Wir dürfen uns nicht vormachen lassen, dass wir so mir-nichts-dir-nichts in eine unvernetzte Gesellschaft zurückkehren können. Um so wichtiger, dass wir nach vorne schauen, dass wir dafür sorgen, diese vernetzte Welt so zu gestalten, dass wir so viel wie möglich Kontrolle darüber behalten.

Neben der Wachsamkeit gegenüber staatlicher Datensammelei ist insbesondere Vorsicht gegenüber transnationalen Konglomeraten von Wirtschaftsunternehmen geboten, die einen Großteil unserer Kommunikationsinfrastrutkur beherrschen. All die großartigen und überaus bequemen Angebote – Social Networks, Location Based Services, Mobile Apps, Search Engines, Smartphones und so weiter – sind eben nur scheinbar kostenlos. Der Preis, den wir dafür zahlen, ist, diesen Unternehmen Einlass ins innerste unseres Lebens zu gewähren.

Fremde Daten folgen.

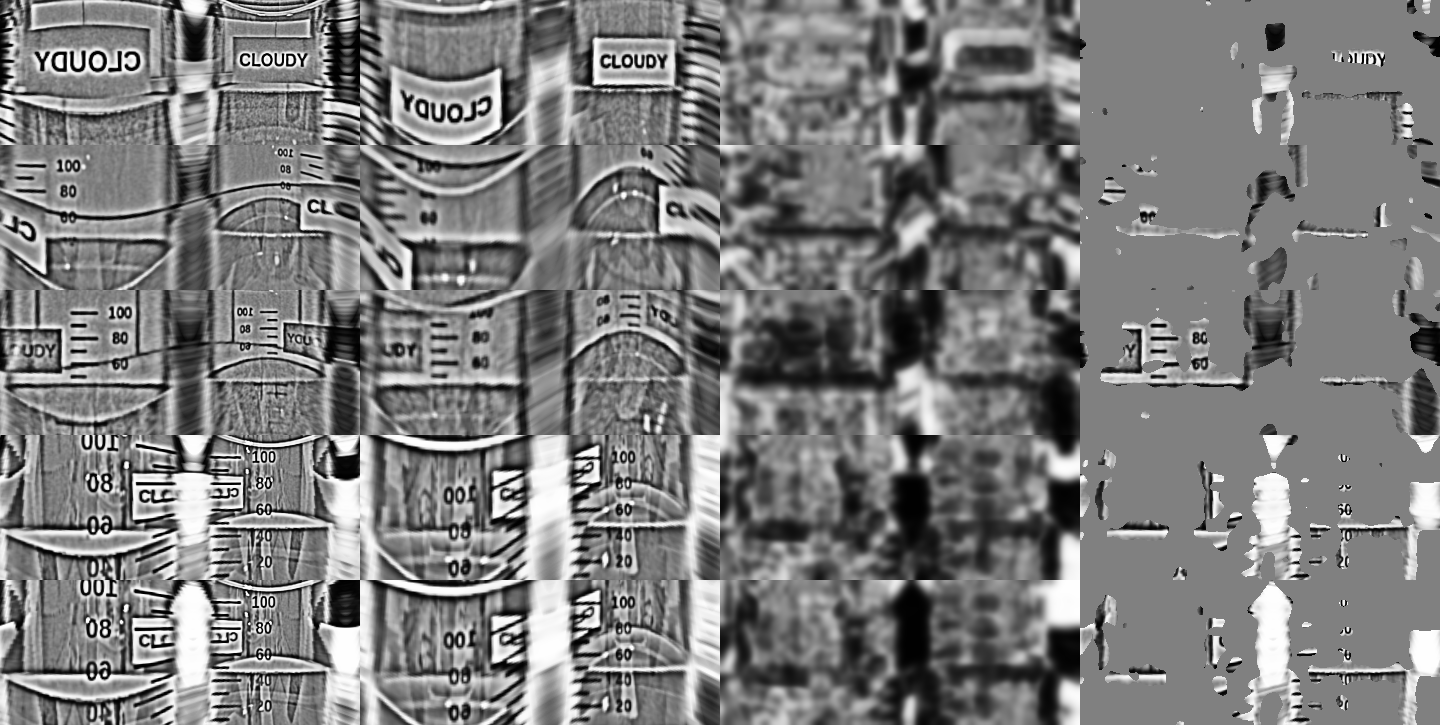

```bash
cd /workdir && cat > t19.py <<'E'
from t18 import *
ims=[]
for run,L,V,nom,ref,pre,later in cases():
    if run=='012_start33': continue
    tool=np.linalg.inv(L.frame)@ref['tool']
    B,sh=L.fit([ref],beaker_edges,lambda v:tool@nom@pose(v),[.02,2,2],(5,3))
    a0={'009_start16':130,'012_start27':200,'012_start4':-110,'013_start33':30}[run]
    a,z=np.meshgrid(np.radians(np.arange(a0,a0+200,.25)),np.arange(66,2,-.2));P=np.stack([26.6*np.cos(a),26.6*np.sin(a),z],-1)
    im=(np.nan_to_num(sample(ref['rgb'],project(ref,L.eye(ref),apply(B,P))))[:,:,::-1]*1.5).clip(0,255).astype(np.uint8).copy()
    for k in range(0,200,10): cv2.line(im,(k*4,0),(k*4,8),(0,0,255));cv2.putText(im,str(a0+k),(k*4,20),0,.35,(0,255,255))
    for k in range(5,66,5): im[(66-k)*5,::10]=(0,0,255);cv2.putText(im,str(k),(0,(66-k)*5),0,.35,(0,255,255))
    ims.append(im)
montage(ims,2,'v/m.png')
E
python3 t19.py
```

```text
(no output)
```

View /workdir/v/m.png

Ich bin überzeugt, dass wir aber nicht jeden Preis zu zahlen brauchen. Ich bin überzeugt, dass wir uns sehr wohl einiges an Kontrolle zurückholen können. “Empört euch!“, sollten wir rufen. Und es ist wohl bald an der Zeit, sich auf den digitalen Tahrir-Plätzen zu versammeln, um unseren Staatsverwaltungen wie auch den Unternehmen klar zu machen: wir wollen den Stecker gar nicht ziehen – aber uns gehört das Netz! Lasst uns endlich die Kontrolle darüber gewinnen!